President, Mitsui Seiki USA, Scott Walker, said: 'These are very large, heavy machines; the components are substantial.

However, they are also elegant in that they have to position and travel in a very specific, ultra precise manner'.

* Billet machining - a 540 lb beryllium billet is fixtured vertically onto an angle plate on one of the eight Mitsui machines.

The six-sided billet is 4in thick, 54in across, and 62in from point to point.

The reverse side of each mirror segment has 600 pockets - about 2.5in square each.

There are also 22 mounting pads and 249 light-weighting holes.

Producing the pockets, pads and holes takes about two months to complete.

After pocket milling on the reverse side, the billet weighs about 275 lb at this stage.

The segment is then heat treated to relieve machining stresses, and then the mirror side is roughed before another stress-relief treatment.

Roughing is a circular cut that starts in the center and works its way out, and removes another 50 to 60 lb of material.

The next operation is finish milling of the pocket side, which is another 10 weeks of machining time.

'Consistent cutting is paramount in this application,' said Walker.

'Machining generates stress and a lot of material is being removed on these mirror segments.

The cutting conditions, the toolpath, and how the servo motors control the toolpath to provide consistency of machine load are the keys to successful cutting of the mirror'.

* Finish machining - after finish machining and chemical milling, the final dimensions on the pocket wall thicknesses range from 0.020in to 0.299in.

Finish milling of the mirror side, pocket side, and locator hubs is next.

Tolerances for many of the finished elements of the mirror structure are +0.0002/-0.00in, and true position is 0.001in from the inside to the outside of the hubs and 0.005in all the way around a 48in bolt circle.

The mirror surface itself has a specified thickness of 0.098in with a profile tolerance of +/-0.002in.

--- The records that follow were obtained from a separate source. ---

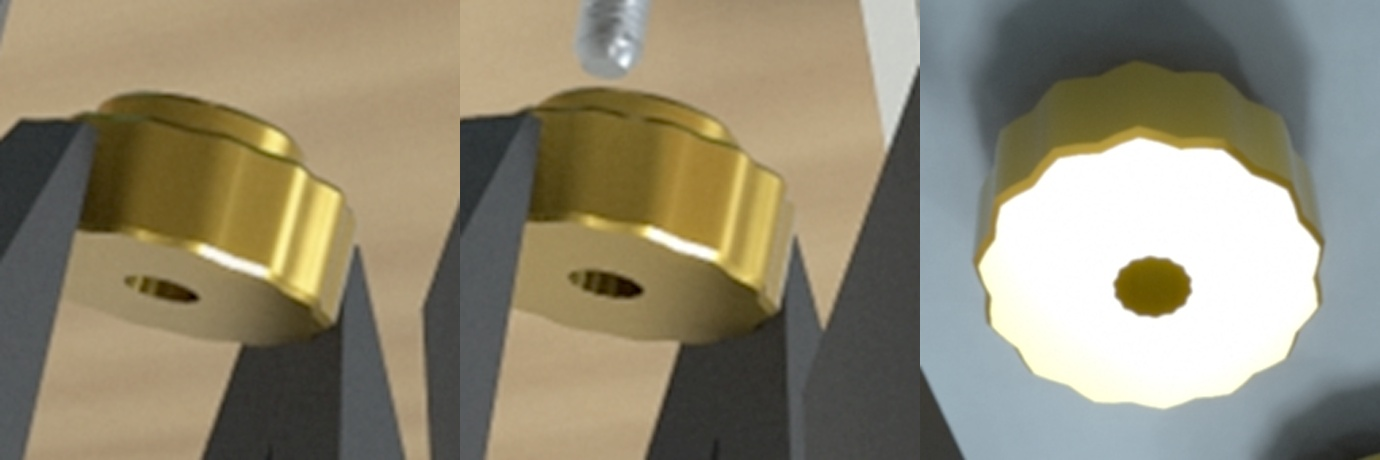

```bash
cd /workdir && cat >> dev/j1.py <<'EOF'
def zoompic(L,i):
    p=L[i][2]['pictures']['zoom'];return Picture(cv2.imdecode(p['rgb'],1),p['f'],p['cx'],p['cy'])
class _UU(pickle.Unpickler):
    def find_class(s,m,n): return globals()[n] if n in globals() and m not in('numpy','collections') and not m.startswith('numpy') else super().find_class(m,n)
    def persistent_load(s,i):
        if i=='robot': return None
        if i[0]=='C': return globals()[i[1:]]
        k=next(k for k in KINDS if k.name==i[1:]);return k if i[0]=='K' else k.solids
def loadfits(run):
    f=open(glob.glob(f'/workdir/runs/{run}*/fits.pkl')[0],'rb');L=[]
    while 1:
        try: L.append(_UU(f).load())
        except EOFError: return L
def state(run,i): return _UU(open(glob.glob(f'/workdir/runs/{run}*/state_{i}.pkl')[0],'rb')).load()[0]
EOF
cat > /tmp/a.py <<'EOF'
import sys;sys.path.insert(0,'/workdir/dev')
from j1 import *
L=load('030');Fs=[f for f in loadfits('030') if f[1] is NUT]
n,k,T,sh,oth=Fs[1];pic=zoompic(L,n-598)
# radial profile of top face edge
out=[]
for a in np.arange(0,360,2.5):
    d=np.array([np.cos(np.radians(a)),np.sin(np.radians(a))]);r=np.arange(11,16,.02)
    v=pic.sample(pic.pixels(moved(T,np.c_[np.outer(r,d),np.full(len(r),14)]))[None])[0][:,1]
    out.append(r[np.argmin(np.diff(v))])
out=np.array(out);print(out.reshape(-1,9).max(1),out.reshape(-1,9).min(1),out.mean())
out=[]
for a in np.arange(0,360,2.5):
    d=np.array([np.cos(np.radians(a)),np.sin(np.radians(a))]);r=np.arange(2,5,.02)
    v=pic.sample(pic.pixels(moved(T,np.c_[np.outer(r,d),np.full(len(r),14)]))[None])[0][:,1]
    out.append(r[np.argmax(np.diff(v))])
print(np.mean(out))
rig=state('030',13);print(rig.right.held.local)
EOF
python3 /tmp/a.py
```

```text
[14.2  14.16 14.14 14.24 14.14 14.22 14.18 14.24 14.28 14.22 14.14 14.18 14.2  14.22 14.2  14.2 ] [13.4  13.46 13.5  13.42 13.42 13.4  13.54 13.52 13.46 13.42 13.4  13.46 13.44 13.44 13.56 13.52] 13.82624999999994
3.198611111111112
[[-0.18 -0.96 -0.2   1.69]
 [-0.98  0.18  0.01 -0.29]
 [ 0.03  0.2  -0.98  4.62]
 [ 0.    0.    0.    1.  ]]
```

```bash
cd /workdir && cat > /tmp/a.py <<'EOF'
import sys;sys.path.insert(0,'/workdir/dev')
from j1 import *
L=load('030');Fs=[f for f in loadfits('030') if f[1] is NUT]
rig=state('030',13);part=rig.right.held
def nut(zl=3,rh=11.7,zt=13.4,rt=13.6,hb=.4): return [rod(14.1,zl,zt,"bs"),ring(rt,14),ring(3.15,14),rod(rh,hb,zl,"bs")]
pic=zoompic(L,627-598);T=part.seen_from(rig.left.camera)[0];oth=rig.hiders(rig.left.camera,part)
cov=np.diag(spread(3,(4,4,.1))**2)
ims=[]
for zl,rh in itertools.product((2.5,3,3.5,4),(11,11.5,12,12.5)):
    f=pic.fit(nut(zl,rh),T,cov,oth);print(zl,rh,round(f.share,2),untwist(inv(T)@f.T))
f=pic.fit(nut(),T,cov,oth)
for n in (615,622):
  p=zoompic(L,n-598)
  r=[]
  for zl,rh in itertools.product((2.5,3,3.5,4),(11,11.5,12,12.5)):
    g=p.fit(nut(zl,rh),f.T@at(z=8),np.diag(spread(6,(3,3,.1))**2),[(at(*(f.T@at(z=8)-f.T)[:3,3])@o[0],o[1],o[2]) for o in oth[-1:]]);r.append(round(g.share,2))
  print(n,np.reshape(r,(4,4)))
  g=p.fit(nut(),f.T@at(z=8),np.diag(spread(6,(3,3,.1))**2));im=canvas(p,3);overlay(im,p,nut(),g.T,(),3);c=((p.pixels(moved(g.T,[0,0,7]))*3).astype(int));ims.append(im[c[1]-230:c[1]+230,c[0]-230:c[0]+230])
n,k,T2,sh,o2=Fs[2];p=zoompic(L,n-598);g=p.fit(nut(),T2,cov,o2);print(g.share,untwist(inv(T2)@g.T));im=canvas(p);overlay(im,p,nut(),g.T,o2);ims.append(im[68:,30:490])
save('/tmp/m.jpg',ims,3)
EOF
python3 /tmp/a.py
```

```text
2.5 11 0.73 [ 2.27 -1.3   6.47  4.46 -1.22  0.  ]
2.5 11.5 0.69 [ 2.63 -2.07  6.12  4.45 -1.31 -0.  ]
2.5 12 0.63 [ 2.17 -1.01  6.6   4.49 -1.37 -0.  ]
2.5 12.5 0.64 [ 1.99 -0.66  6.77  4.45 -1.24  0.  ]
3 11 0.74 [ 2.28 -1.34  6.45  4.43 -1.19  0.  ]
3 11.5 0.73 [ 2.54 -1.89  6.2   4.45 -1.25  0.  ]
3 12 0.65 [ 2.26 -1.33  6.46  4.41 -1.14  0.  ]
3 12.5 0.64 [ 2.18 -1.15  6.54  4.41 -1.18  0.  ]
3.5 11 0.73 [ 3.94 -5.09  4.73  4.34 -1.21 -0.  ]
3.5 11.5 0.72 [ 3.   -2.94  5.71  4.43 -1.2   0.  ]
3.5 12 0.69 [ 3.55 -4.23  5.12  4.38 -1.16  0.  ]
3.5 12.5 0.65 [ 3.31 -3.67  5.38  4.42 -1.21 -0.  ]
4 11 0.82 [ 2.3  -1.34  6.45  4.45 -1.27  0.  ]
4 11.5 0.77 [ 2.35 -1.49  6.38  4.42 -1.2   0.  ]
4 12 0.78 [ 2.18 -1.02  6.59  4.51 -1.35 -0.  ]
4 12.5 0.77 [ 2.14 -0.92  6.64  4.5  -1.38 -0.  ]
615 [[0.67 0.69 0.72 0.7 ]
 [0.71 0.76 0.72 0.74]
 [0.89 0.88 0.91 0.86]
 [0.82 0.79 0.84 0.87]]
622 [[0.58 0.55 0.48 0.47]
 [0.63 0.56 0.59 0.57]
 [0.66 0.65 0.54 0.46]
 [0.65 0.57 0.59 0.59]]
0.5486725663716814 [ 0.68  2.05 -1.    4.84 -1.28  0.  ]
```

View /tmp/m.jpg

The final machining operation is for 30 x 0.250in diameter holes and slots on the edge and tolerances for those are +0.0002/-0.00in.

These holes are for tooling balls used to maintain a profile of the mirror surface during polishing.

* One year of processing - at Axsys, each segment requires almost one year of processing, which includes machine time, heat treatment, and inspection.

Parts are inspected at each step of the process for dimensional accuracy and for residual stresses.

'Obviously the goal here was not speed, but accuracy,' said Walker.

'Contributing to machine precision is the foundation we recommended built under each machine.

When Axsys designed the new building to house mirror production, they included a concrete pad under every machine at 39in thick.

Each pad is surrounded by a bed of sand to isolate the machine from any vibration generated by neighboring equipment.

Each machine is anchored to its pad using 27 anchor plates with four anchor bolts per plate for a total of 108 bolts'.

* Project control - John Mather, winner of the 2006 Nobel Prize in Physics and project scientist for the James Webb Space Telescope, is one of many overseeing the project at NASA's Goddard Space Flight Center.

The JWST is scheduled for launch in June 2013.

JWST is designed to study the earliest galaxies and some of the first stars formed after the 'Big Bang'.